NC Entrepreneur Corps
The state of North Carolina is launching the NC Entrepreneur Corps, a new work-based learning opportunity for college students that will kick off during the spring semester of 2020. The initiative is the brainchild of Gov. Roy Cooper’s North Carolina Entrepreneurship Council, which is chaired by Capitol Broadcasting exec Michael Goodmon. The students will be tasked with helping to solve issues like recruiting and retaining young tech talent, creating new digital communication channels and developing an analytics dashboard for citizens.
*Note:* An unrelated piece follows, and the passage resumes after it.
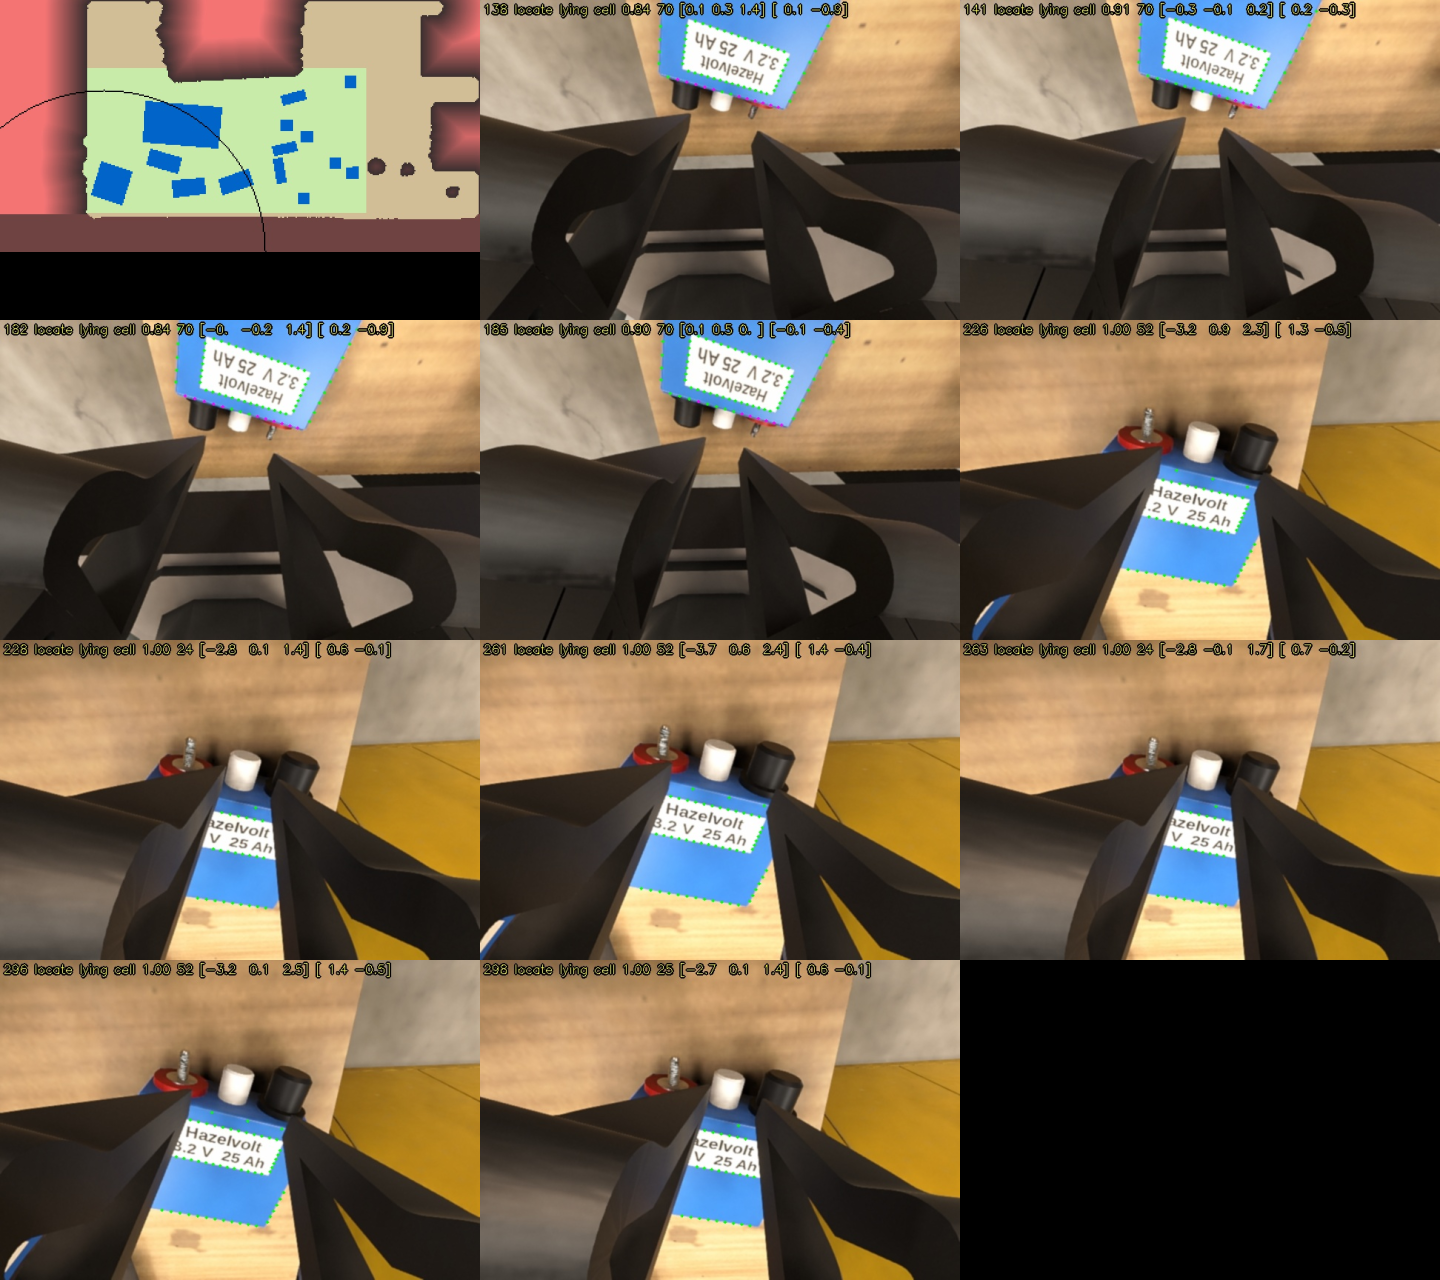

TechWire has all the details, and applications from four-year and community college students are due on Dec. 31.
Colorful Name
Remember on Tuesday when we mentioned Raleigh’s Virtue Labs and its high-tech hair coloring breakthrough? If no, please just nod along anyway because I don’t like to think I’m doing this for nothing. Well, Virtue Labs is back in the news again, this time for adding actress Jennifer Garner to its team. Which reminds me—next time you see me, ask me to tell my True Hollywood Stories tale about her. (Bottom line: she really is as nice as she seems.)
Extra Bit
Hey, tech-savvy teens: the Google Fiber Space in Raleigh will host the Oak City Teen Hackathon tonight from 5-8 p.m. Participants will be asked to address the problems brought about by Raleigh’s increased gentrification, especially its impact on neighborhoods and the sense of community. You can contact the City of Raleigh’s Bradley Upchurch for more info.